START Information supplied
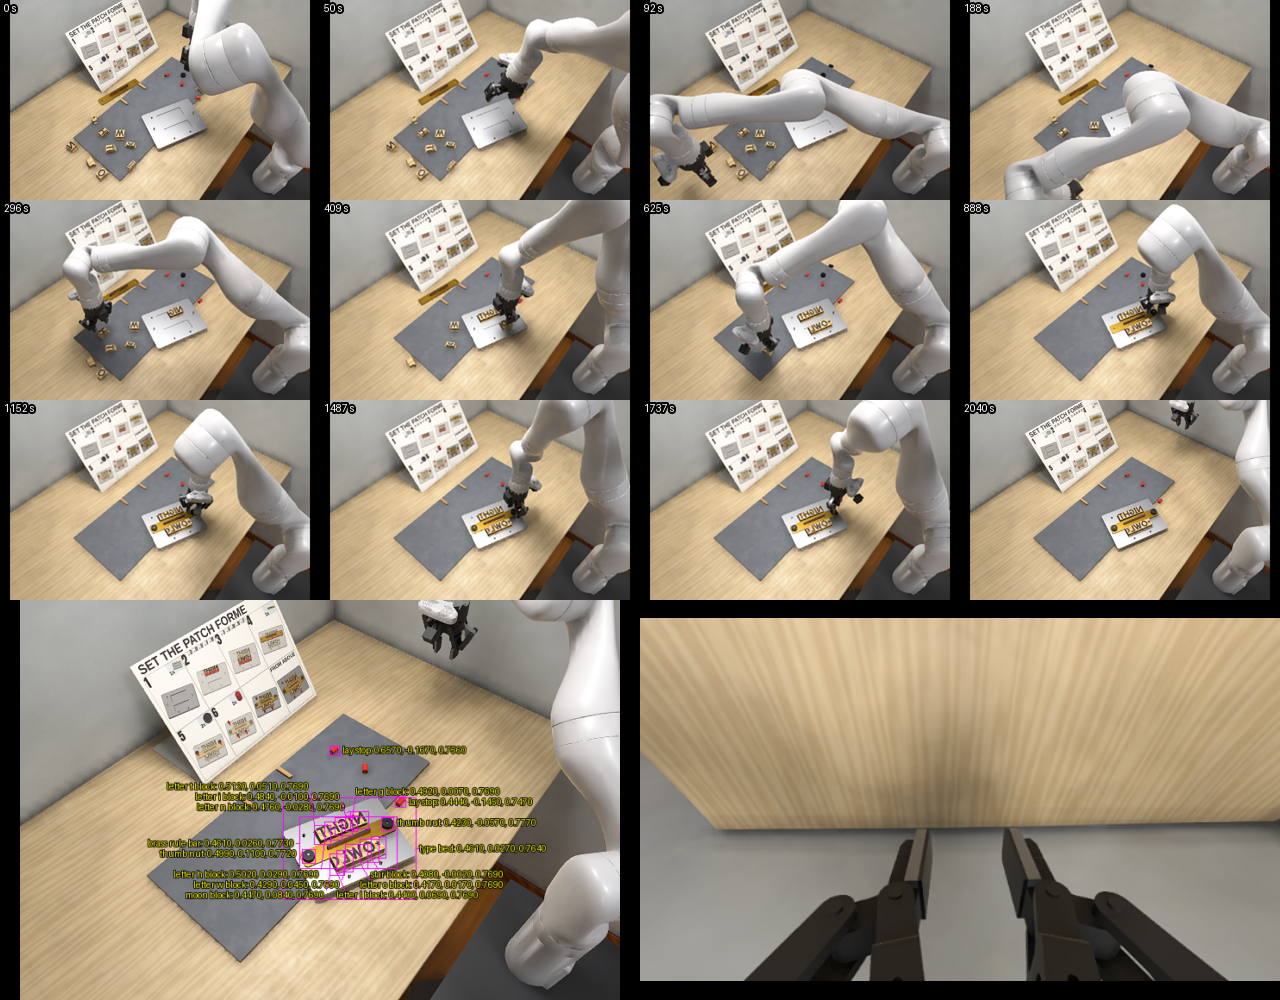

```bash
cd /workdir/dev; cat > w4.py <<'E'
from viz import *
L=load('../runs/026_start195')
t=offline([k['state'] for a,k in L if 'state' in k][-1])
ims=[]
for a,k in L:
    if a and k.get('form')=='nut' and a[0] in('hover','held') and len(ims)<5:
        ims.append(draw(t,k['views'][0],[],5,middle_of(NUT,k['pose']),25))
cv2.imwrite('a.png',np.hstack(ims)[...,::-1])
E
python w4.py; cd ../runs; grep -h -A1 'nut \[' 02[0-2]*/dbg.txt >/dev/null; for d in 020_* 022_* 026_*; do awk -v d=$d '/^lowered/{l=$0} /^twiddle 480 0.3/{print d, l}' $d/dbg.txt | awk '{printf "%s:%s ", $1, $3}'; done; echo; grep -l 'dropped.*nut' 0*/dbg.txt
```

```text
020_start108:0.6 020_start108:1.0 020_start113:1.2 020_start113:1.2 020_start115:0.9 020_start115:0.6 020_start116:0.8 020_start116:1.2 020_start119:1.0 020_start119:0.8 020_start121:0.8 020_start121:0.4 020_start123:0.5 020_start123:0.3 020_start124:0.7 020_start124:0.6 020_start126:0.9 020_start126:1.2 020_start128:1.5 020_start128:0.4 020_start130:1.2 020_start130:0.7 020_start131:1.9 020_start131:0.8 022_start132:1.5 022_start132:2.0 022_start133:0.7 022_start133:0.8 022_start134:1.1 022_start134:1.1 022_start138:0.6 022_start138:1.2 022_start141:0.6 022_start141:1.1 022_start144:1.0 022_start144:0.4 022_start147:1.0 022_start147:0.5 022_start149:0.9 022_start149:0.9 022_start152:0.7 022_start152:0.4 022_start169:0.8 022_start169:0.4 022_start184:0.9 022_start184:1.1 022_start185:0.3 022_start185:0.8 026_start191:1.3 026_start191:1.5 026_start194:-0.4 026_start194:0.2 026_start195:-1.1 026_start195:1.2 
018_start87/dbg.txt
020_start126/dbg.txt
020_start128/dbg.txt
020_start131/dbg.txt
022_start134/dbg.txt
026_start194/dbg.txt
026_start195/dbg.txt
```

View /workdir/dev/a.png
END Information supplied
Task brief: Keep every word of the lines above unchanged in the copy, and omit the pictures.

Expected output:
```bash
cd /workdir/dev; cat > w4.py <<'E'
from viz import *
L=load('../runs/026_start195')
t=offline([k['state'] for a,k in L if 'state' in k][-1])
ims=[]
for a,k in L:
    if a and k.get('form')=='nut' and a[0] in('hover','held') and len(ims)<5:
        ims.append(draw(t,k['views'][0],[],5,middle_of(NUT,k['pose']),25))
cv2.imwrite('a.png',np.hstack(ims)[...,::-1])
E
python w4.py; cd ../runs; grep -h -A1 'nut \[' 02[0-2]*/dbg.txt >/dev/null; for d in 020_* 022_* 026_*; do awk -v d=$d '/^lowered/{l=$0} /^twiddle 480 0.3/{print d, l}' $d/dbg.txt | awk '{printf "%s:%s ", $1, $3}'; done; echo; grep -l 'dropped.*nut' 0*/dbg.txt
```

```text
020_start108:0.6 020_start108:1.0 020_start113:1.2 020_start113:1.2 020_start115:0.9 020_start115:0.6 020_start116:0.8 020_start116:1.2 020_start119:1.0 020_start119:0.8 020_start121:0.8 020_start121:0.4 020_start123:0.5 020_start123:0.3 020_start124:0.7 020_start124:0.6 020_start126:0.9 020_start126:1.2 020_start128:1.5 020_start128:0.4 020_start130:1.2 020_start130:0.7 020_start131:1.9 020_start131:0.8 022_start132:1.5 022_start132:2.0 022_start133:0.7 022_start133:0.8 022_start134:1.1 022_start134:1.1 022_start138:0.6 022_start138:1.2 022_start141:0.6 022_start141:1.1 022_start144:1.0 022_start144:0.4 022_start147:1.0 022_start147:0.5 022_start149:0.9 022_start149:0.9 022_start152:0.7 022_start152:0.4 022_start169:0.8 022_start169:0.4 022_start184:0.9 022_start184:1.1 022_start185:0.3 022_start185:0.8 026_start191:1.3 026_start191:1.5 026_start194:-0.4 026_start194:0.2 026_start195:-1.1 026_start195:1.2 
018_start87/dbg.txt
020_start126/dbg.txt
020_start128/dbg.txt
020_start131/dbg.txt
022_start134/dbg.txt
026_start194/dbg.txt
026_start195/dbg.txt
```

View /workdir/dev/a.png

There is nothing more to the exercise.